With tin compounds (distannoxanes) as catalysts, the polymerization of (R)-β-butyrolactone also produces high molecular weight (M_{n} > 100,000) synthetic (R)-polyhydroxybutyrates with retention, which resemble the natural polyhydroxyalkanoates.

The anionic polymerization of optically active β-butyrolactone leads to crystalline, isotactic polyhydroxybutyrates under inversion, whose low polydispersity M_{w}/M_{n} ≈ 1,2 indicate a living polymerization.

Also strong bases such as diazabicycloundecene (DBU), 1,5,7-triazabicyclo(4.4.0)dec-5-en (TBD) and the phosphazene BEMP are able to catalyze the ring-opening polymerization of β-butyrolactone in substance at 60 °C achieving a low molecular weight PHBs (M_{n} < 21.000) with narrow molecular weight distribution.

The cationic ring-opening polymerization of β-butyrolactone with strong acids such as trifluoromethanesulfonic acid leads to low-molecular PHBs (M_{n} < 8,200) with living hydroxyl chain ends to which, for example, caprolactone blocks can be copolymerized.

With yttrium-based catalysts racemic β-butyrolactone can be converted into (mainly) syndiotactic PHB with narrow molecular weight distribution.

N-heterocyclic carbenes (NHCs) of the imidazol-2-ylidene type are strong nucleophiles and are also suitable as initiators for the ring-opening polymerization of lactones such as β-butyrolactone.

Synthetic PHB variants, which were developed as homopolymers of β-butyrolactone or copolymers with other lactones, have so far not been able to compensate for the weaknesses of the biogenic material - in particular unfavourable mechanical and thermal properties and high price.

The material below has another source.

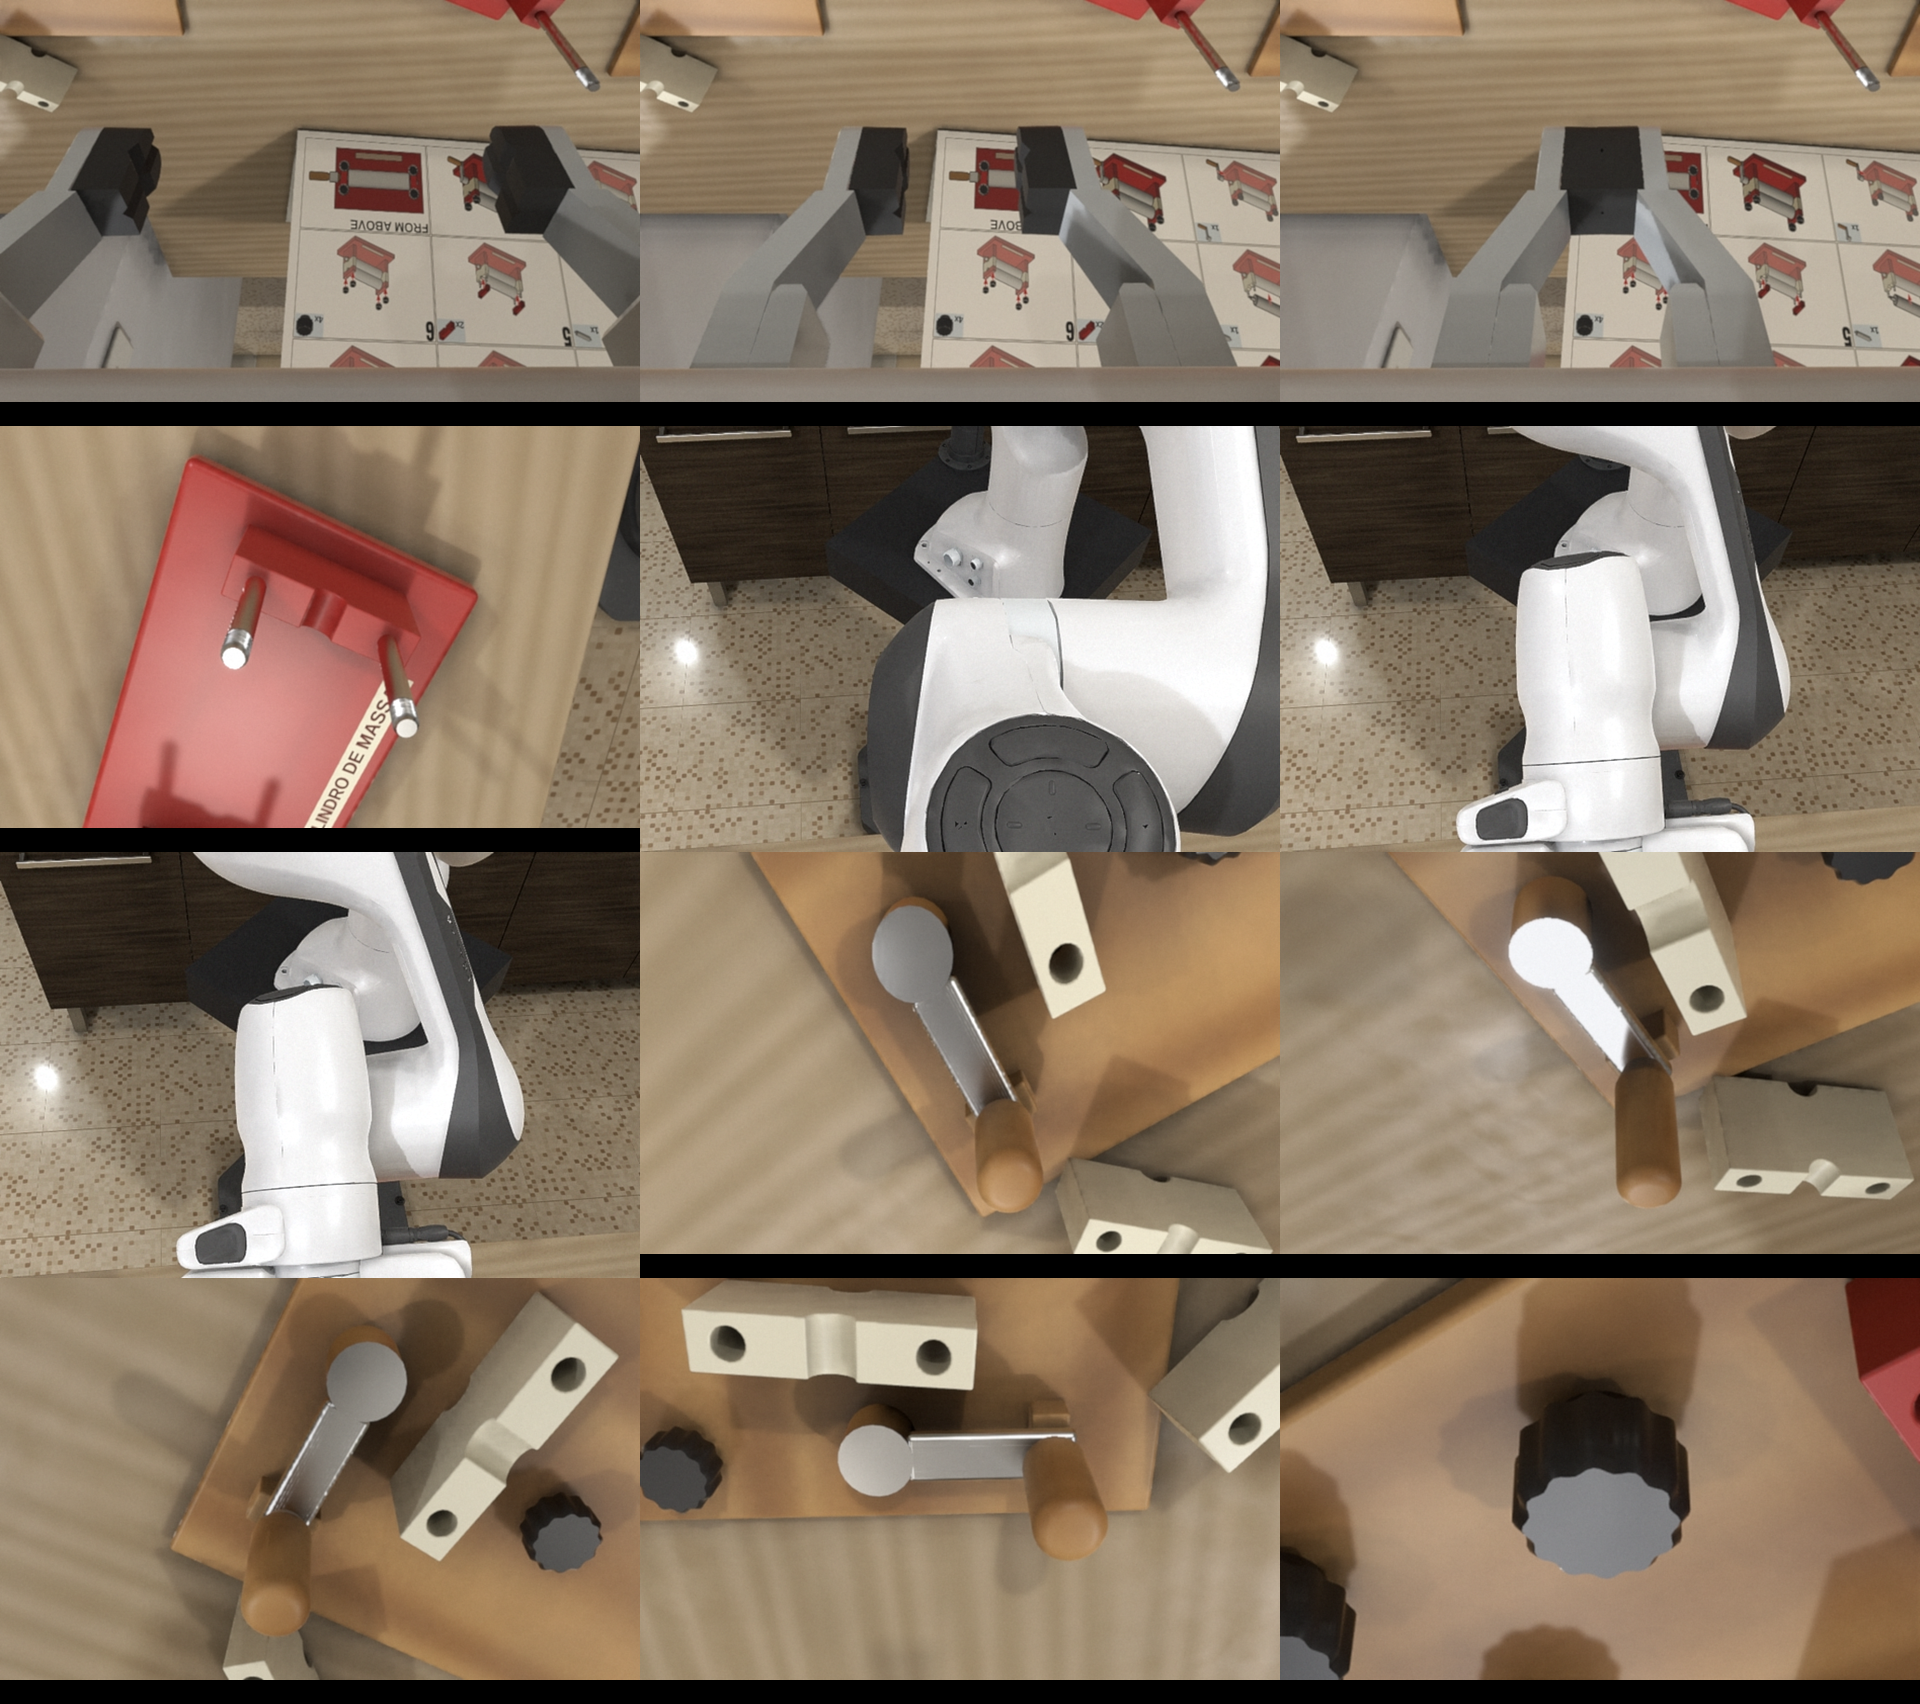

Instead, new problems with toxic heavy metals in the catalysts (e.g. tin, cobalt or chromium) and atactic polymer components (liquid and difficult to separate) with undesirable material properties have been introduced. Even more than 30 years after its market launch, the economic success of the biopolymer Biopol and its (bio)synthetic analogues is still modest, and despite ambitious capacity targets (actual global polyhydroxyalkanoate production capacity 2018: approx. 30,000 tons) sales have so far lagged far behind the optimistic forecasts of the manufacturers.